Let $L$ be an $L^p$-space, $1<p<\infty$, associated with an arbitrary measure space $(X, \mathcal F, \mu)$. A semi-partition of $X$ is a finite disjoint collection of measurable sets with finite measures. Let $A$ be the set of all semi-partitions of $X$. We introduce a partial order into $A$ as $\alpha\leq \alpha'$ meaning that each set in $\alpha$ is a union of some sets in $\alpha'$, this makes $A$ a directed set. Let $E_\alpha:L\to L$ be the conditional expectation operator with respect to the semi-partition $\alpha$, mapping functions to their average values on the sets of $\alpha$ and to zero outside of these sets. We have that for fixed $f\in L$, the net $\{E_\alpha f\}$ converges to $f$. Let $L_\alpha$ be the range of $E_\alpha$ (this is a finite dimensional $L^p$-space). Let $\mathcal U$ be an ultrafilter on $A$ containing all sets $\{\alpha\in A: \alpha\geq\alpha_0\}$ for arbitrary $\alpha_0\in A$.

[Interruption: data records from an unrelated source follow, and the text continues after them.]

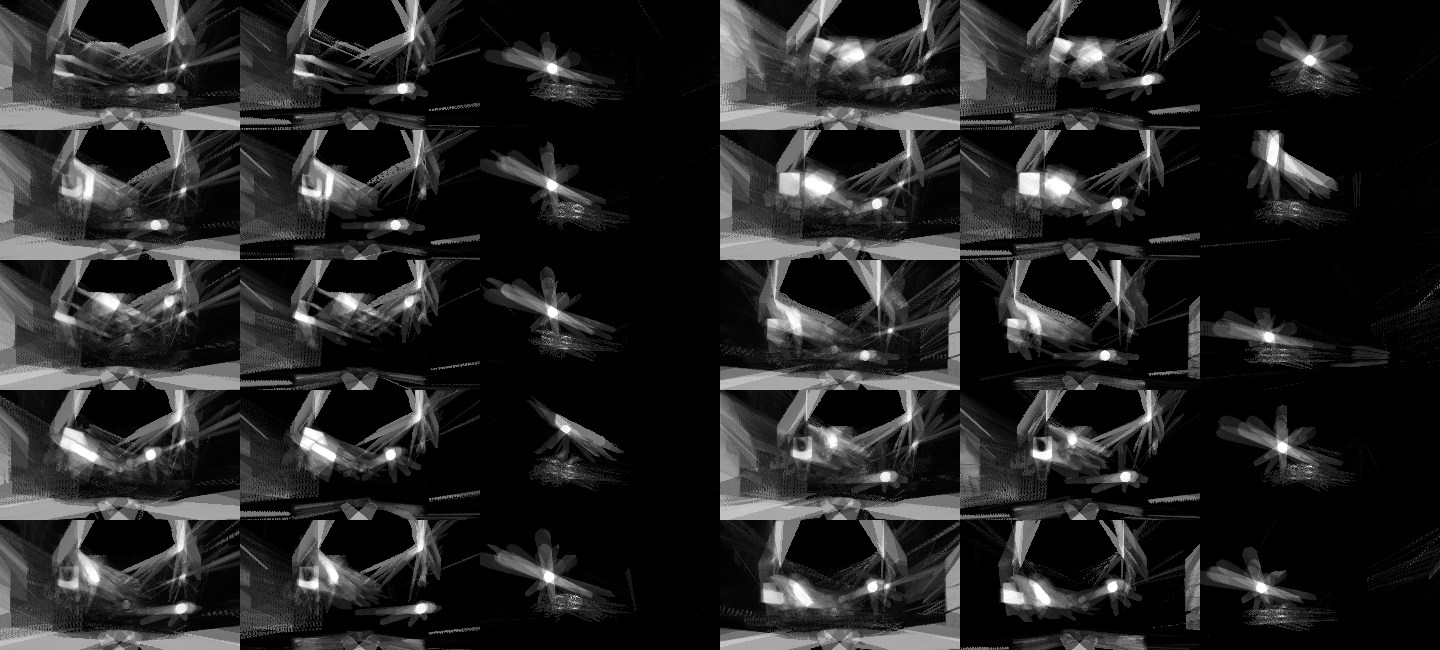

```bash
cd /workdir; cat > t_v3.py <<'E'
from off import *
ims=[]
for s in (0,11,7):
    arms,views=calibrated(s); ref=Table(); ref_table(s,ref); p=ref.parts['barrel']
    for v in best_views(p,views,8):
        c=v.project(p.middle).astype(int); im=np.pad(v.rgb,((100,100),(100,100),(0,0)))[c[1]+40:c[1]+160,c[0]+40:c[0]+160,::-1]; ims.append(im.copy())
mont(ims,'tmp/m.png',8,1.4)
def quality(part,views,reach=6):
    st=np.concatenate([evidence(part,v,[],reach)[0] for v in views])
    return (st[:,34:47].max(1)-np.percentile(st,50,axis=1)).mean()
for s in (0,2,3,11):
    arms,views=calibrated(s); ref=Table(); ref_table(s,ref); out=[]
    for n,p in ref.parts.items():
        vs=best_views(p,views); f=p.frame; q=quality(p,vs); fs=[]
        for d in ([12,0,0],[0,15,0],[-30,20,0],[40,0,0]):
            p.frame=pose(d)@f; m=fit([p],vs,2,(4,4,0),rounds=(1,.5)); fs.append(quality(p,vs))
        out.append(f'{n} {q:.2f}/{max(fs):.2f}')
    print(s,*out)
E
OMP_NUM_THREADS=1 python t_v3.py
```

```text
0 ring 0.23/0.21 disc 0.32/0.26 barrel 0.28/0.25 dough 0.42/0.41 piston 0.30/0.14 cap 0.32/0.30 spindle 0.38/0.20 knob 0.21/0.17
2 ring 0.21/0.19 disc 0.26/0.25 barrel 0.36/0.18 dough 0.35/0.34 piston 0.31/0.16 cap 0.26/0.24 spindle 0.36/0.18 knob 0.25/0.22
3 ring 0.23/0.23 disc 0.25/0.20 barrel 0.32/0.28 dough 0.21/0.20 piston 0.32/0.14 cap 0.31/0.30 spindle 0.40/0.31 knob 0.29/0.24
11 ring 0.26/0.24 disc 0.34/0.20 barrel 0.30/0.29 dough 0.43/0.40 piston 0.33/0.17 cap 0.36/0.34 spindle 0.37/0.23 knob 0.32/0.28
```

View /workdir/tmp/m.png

I would like to know if the ultraproduct $W$ of the $L_\alpha$ with respect to $\mathcal U$ is isometric isomorphic to $L$ itself. If $A$ contains a largest element this is true of course, but my intuition says it should be also true otherwise.
Here is what I have tried:
Let $\phi: L\to W, f\mapsto (E_\alpha f)_\mathcal U$, where $(x_\alpha)_\mathcal U$ denotes the equivalence class of $(x_\alpha)_{\alpha\in A}$ with respect to $\mathcal U$.
The mapping is isometric: $\|(E_\alpha f)_\mathcal U\| = \lim_\mathcal U\|E_\alpha f\|$. Since $\|E_\alpha f\|$ net-converges to $\|f\|$ this is also true for the ultrafilter limit due to the property we demanded of our ultrafilter.
I have problems with the surjectivity. Let $(f_\alpha)_\mathcal U\in W$ be arbitrary. My idea was to define a functional on $\varphi$ on $L^q(X)$ via $\varphi(g) = \lim_\mathcal U\int_{L_\alpha}(E_\alpha g)f_\alpha$. The limit exists because $\int_{L_\alpha}(E_\alpha g)f_\alpha$ is bounded. This also shows that $\varphi$ is bounded, hence there is $f\in L$ which induces $\varphi$. I think that we should have $(E_\alpha f)_\mathcal U = (f_\alpha)_\mathcal U$, but I can't show that $\lim_\mathcal U\|E_\alpha f-f_\alpha\| = 0$. If $(f_\alpha)_\mathcal U$ is already of the form $(E_\alpha f)_\mathcal U$ then this construction with the functional indeed gives back $f$, but in the general case I don't see it. Can anybody help me?
I think that the answer is NO since an ultraproduct of $L^p$-spaces $L^p(\Omega_i)$ is an $L^p$-space on a measure space $\Omega^{\mathcal{U}}$ and such a measure space is a "bigger" measure space and generally no $\sigma$-finite even if the $\Omega_i$'s are $\sigma$-finite.